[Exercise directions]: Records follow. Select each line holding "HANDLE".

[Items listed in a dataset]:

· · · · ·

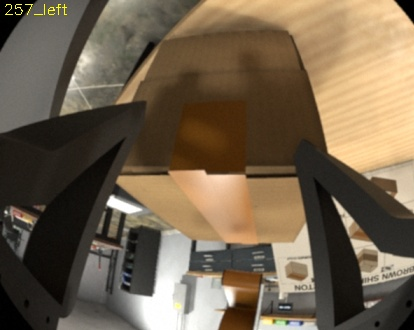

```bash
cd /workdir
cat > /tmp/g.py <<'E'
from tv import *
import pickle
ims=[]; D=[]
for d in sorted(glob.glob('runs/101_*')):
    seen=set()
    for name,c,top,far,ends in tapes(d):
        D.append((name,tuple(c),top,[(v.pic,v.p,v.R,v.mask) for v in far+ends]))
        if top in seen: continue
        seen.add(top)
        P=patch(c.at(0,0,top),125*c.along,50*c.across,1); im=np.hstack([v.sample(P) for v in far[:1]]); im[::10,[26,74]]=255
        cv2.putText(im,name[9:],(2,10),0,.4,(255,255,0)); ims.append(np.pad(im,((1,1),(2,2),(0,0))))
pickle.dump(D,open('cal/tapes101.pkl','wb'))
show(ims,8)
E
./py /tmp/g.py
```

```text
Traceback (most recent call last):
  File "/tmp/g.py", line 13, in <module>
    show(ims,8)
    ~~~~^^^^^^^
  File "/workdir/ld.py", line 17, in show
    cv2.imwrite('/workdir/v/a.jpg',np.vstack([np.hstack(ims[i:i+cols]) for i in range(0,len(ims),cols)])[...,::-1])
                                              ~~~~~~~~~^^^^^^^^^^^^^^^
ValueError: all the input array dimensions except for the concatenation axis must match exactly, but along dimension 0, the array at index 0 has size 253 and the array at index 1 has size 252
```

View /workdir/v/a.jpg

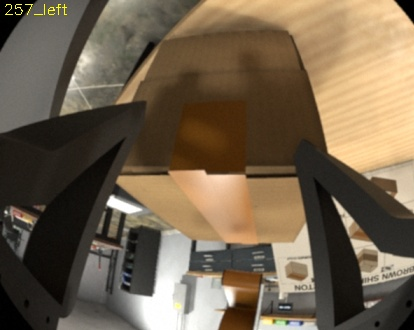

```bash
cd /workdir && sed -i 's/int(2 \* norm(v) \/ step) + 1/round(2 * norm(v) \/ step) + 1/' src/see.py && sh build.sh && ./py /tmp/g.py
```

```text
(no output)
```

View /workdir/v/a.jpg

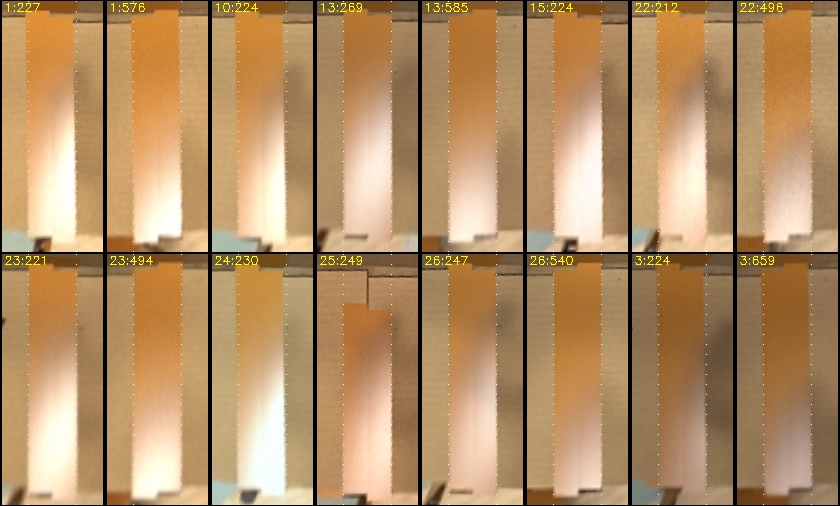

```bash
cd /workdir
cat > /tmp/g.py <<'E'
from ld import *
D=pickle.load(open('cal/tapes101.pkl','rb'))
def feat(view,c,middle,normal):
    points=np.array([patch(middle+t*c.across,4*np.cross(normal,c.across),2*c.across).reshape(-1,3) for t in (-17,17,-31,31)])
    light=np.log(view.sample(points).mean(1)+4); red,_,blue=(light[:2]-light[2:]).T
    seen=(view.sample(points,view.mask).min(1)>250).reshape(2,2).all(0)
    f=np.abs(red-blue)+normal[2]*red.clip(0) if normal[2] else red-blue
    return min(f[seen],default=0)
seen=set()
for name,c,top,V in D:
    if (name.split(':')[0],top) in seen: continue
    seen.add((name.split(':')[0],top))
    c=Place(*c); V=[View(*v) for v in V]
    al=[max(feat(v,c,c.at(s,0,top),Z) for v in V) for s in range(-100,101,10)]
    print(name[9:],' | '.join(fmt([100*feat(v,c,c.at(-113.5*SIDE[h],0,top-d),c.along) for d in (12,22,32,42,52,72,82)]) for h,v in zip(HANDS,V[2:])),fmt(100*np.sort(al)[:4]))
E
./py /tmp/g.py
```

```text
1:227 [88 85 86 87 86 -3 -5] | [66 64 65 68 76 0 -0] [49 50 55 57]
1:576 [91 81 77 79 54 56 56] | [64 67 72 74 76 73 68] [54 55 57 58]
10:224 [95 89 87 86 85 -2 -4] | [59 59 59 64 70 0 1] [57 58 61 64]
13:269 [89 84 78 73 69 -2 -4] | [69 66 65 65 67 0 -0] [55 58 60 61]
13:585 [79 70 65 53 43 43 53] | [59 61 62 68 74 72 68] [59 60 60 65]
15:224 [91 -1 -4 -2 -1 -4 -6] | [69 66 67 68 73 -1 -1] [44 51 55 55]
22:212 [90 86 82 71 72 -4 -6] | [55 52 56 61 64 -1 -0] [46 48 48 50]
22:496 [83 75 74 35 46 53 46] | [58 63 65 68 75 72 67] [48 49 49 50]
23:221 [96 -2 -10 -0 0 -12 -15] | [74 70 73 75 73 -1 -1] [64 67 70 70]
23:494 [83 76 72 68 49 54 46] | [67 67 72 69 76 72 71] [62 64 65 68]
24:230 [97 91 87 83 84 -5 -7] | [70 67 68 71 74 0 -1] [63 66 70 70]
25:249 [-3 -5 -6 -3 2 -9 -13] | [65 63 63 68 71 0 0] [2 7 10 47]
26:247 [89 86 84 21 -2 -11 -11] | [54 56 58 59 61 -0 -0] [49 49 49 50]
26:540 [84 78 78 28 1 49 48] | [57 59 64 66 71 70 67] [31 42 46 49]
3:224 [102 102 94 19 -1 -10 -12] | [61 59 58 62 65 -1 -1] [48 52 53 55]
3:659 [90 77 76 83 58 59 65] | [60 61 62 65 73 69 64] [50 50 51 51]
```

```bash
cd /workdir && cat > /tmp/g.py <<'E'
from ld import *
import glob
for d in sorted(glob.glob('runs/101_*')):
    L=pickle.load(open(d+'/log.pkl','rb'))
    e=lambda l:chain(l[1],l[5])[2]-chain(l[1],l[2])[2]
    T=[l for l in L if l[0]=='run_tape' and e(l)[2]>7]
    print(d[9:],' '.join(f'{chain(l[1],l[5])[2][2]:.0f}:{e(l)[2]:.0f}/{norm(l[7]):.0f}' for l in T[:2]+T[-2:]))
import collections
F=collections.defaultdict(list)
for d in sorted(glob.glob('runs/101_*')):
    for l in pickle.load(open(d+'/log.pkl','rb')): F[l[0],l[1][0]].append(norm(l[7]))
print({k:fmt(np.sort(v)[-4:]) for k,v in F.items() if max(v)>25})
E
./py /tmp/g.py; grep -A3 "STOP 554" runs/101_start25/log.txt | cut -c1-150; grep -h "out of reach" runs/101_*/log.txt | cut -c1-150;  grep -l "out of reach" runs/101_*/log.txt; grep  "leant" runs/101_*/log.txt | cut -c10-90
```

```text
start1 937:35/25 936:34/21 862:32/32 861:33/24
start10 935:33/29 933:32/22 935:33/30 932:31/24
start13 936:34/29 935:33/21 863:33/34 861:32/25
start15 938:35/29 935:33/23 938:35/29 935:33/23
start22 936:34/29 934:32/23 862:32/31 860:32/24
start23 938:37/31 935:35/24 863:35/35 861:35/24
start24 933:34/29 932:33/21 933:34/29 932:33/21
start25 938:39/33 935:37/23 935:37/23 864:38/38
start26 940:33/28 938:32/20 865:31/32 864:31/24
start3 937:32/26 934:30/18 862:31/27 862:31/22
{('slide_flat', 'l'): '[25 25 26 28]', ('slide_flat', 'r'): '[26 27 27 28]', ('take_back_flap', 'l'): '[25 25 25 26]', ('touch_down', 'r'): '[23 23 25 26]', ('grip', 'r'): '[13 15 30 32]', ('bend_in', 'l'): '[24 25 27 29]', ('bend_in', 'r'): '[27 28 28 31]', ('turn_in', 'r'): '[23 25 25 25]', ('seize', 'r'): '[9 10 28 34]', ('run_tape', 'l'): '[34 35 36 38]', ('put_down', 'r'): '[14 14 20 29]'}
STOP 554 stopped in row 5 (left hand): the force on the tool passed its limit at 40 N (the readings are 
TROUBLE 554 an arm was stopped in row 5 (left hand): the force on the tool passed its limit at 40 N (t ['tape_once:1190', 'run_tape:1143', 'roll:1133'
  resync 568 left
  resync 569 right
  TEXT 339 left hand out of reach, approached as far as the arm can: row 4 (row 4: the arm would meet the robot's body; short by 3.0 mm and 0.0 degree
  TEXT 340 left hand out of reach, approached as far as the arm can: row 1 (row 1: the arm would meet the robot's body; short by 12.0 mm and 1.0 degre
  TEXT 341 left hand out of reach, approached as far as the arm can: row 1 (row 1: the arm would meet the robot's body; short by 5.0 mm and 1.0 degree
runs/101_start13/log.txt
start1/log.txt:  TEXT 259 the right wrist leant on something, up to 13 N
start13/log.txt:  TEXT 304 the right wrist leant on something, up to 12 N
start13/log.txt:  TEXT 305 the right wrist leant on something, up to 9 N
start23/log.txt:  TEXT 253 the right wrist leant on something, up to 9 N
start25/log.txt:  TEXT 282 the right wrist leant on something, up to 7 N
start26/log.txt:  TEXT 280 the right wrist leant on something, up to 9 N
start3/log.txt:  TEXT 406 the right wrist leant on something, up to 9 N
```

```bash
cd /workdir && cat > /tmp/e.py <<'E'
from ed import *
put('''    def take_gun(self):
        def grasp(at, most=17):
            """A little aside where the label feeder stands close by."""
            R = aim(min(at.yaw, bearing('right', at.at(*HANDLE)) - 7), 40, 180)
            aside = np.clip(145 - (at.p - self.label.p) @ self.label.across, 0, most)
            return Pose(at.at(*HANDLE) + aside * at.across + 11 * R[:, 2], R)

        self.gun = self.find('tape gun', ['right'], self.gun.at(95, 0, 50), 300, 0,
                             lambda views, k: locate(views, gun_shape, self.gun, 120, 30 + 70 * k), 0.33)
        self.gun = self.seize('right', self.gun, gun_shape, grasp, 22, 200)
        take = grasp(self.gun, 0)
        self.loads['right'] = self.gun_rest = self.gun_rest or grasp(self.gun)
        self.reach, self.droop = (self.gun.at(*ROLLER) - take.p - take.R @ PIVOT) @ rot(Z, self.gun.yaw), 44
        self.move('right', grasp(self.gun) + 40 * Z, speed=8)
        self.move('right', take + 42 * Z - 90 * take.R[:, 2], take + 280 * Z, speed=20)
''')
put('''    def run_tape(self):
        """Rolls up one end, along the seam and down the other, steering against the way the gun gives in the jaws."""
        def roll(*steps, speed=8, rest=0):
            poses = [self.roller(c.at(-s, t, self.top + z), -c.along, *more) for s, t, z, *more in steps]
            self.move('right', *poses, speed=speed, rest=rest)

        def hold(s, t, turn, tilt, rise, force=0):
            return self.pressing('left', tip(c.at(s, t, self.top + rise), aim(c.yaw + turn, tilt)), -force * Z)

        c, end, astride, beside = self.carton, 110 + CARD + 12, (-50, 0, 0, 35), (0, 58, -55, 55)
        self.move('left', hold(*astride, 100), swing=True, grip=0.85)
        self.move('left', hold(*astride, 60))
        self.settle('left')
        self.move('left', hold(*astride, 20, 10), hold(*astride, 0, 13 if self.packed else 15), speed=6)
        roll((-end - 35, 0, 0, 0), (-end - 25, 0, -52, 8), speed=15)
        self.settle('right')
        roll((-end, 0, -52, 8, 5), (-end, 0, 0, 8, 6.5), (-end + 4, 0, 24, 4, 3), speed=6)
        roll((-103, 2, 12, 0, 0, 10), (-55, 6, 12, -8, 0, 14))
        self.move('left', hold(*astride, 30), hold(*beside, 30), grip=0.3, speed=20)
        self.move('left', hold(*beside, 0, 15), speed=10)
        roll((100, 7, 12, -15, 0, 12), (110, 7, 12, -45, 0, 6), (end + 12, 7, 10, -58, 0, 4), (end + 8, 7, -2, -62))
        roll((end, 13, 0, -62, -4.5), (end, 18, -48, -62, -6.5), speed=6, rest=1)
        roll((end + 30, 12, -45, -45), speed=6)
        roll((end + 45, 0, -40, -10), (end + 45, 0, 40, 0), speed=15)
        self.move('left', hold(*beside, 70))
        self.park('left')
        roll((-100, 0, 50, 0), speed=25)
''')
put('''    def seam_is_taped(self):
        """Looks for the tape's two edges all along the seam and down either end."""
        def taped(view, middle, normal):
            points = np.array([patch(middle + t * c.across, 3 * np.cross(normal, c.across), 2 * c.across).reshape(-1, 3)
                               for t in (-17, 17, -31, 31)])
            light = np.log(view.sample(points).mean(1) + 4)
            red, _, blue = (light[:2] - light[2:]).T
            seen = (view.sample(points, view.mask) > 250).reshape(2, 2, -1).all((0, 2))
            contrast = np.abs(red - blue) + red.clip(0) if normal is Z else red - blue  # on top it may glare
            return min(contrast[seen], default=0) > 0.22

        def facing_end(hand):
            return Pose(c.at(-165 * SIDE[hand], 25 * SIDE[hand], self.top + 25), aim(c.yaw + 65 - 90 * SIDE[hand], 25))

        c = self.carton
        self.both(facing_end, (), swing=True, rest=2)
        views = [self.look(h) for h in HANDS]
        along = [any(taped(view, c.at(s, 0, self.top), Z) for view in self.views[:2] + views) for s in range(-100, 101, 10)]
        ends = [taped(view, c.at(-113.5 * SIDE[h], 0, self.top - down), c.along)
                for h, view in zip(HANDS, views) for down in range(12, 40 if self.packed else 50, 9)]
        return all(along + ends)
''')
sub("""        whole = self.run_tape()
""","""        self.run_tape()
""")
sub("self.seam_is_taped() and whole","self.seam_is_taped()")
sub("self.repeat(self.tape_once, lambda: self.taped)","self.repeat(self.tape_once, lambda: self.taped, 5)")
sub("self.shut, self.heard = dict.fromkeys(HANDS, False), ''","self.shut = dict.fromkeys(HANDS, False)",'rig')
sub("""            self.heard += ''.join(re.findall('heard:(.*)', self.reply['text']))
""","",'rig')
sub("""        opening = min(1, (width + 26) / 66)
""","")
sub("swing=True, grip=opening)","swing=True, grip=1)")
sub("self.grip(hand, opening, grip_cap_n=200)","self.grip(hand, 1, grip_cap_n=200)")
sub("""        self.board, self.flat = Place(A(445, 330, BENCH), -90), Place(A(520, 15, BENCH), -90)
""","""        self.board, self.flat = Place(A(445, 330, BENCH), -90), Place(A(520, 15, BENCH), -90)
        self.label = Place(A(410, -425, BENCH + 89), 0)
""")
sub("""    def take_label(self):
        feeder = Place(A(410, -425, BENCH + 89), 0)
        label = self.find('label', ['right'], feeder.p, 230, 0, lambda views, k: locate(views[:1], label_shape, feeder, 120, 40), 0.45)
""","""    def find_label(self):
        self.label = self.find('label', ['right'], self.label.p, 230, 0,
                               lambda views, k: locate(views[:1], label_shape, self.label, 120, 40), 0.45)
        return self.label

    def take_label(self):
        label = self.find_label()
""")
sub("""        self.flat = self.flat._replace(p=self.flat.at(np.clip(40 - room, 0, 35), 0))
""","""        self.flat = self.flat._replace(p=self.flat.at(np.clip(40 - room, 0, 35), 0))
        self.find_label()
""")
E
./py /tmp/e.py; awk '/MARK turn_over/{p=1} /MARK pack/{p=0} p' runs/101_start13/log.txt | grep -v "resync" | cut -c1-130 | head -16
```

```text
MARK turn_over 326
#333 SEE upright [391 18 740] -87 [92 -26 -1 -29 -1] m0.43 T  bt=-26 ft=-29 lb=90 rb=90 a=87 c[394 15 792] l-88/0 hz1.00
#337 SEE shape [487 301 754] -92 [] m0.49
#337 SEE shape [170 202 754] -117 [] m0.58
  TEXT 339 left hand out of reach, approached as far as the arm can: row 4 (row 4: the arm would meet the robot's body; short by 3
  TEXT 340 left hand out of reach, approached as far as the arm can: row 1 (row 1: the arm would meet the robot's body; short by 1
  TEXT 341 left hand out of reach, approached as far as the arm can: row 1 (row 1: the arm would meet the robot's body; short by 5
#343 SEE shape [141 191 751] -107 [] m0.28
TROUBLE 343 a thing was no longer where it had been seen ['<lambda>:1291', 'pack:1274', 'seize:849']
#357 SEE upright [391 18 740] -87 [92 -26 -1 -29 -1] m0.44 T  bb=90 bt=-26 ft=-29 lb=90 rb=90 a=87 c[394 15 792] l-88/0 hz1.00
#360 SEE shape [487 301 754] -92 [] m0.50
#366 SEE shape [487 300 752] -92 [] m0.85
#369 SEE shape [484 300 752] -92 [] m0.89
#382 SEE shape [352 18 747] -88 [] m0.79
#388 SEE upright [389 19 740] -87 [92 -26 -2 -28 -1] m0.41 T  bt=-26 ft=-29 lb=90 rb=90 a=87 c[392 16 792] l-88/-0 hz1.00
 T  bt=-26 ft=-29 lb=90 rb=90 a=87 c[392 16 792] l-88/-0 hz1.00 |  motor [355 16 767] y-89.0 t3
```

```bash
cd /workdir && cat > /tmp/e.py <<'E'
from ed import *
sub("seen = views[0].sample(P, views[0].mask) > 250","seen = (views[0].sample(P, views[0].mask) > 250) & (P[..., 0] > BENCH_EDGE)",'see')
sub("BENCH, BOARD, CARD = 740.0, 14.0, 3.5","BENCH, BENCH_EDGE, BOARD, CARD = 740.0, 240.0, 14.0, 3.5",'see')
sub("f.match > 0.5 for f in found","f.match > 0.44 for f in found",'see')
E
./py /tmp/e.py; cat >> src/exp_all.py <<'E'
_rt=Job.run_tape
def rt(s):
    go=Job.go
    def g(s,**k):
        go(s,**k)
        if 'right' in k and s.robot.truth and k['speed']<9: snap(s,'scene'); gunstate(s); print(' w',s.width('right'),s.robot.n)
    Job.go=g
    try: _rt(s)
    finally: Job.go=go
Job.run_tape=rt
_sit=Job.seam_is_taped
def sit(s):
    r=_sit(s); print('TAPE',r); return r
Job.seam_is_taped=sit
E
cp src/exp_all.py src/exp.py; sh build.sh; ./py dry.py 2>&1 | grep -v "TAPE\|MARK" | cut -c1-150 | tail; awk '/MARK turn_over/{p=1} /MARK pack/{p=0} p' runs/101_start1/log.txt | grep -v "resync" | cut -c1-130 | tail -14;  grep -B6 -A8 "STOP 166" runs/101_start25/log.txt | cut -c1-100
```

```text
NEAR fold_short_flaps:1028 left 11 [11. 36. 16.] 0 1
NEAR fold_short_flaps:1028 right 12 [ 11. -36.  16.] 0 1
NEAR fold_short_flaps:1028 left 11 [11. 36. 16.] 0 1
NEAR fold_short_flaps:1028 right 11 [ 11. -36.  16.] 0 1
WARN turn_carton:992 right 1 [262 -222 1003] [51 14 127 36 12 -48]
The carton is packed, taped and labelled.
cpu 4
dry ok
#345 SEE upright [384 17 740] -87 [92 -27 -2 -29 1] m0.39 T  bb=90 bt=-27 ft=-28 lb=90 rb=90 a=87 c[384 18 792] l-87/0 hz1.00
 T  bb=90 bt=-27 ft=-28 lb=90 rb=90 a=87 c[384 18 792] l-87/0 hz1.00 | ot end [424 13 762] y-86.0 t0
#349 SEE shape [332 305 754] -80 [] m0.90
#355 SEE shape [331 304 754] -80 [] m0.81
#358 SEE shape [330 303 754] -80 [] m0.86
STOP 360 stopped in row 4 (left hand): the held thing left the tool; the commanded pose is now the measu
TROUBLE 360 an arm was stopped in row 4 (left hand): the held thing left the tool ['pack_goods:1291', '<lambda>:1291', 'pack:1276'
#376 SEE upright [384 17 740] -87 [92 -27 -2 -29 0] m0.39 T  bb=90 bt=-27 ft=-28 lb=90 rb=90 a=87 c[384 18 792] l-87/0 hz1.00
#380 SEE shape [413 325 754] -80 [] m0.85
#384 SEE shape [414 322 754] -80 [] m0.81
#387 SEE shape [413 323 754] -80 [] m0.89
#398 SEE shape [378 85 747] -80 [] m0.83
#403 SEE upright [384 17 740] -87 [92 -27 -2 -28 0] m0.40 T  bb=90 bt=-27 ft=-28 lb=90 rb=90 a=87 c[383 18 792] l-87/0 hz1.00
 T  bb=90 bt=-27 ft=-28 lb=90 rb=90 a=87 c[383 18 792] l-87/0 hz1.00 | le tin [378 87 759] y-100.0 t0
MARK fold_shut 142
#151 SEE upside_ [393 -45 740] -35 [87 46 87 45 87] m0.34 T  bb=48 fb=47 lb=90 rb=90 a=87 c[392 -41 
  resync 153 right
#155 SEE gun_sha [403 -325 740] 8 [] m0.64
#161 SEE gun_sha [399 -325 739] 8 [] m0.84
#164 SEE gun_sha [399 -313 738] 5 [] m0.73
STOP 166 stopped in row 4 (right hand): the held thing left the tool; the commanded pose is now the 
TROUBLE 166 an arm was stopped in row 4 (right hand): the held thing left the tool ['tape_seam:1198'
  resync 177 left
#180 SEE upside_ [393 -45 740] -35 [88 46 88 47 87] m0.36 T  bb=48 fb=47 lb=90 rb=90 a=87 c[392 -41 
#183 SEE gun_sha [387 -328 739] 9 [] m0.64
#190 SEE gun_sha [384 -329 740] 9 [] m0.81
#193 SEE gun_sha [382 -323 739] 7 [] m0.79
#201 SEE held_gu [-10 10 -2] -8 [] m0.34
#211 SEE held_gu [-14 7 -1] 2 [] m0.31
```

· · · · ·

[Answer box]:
            R = aim(min(at.yaw, bearing('right', at.at(*HANDLE)) - 7), 40, 180)
            return Pose(at.at(*HANDLE) + aside * at.across + 11 * R[:, 2], R)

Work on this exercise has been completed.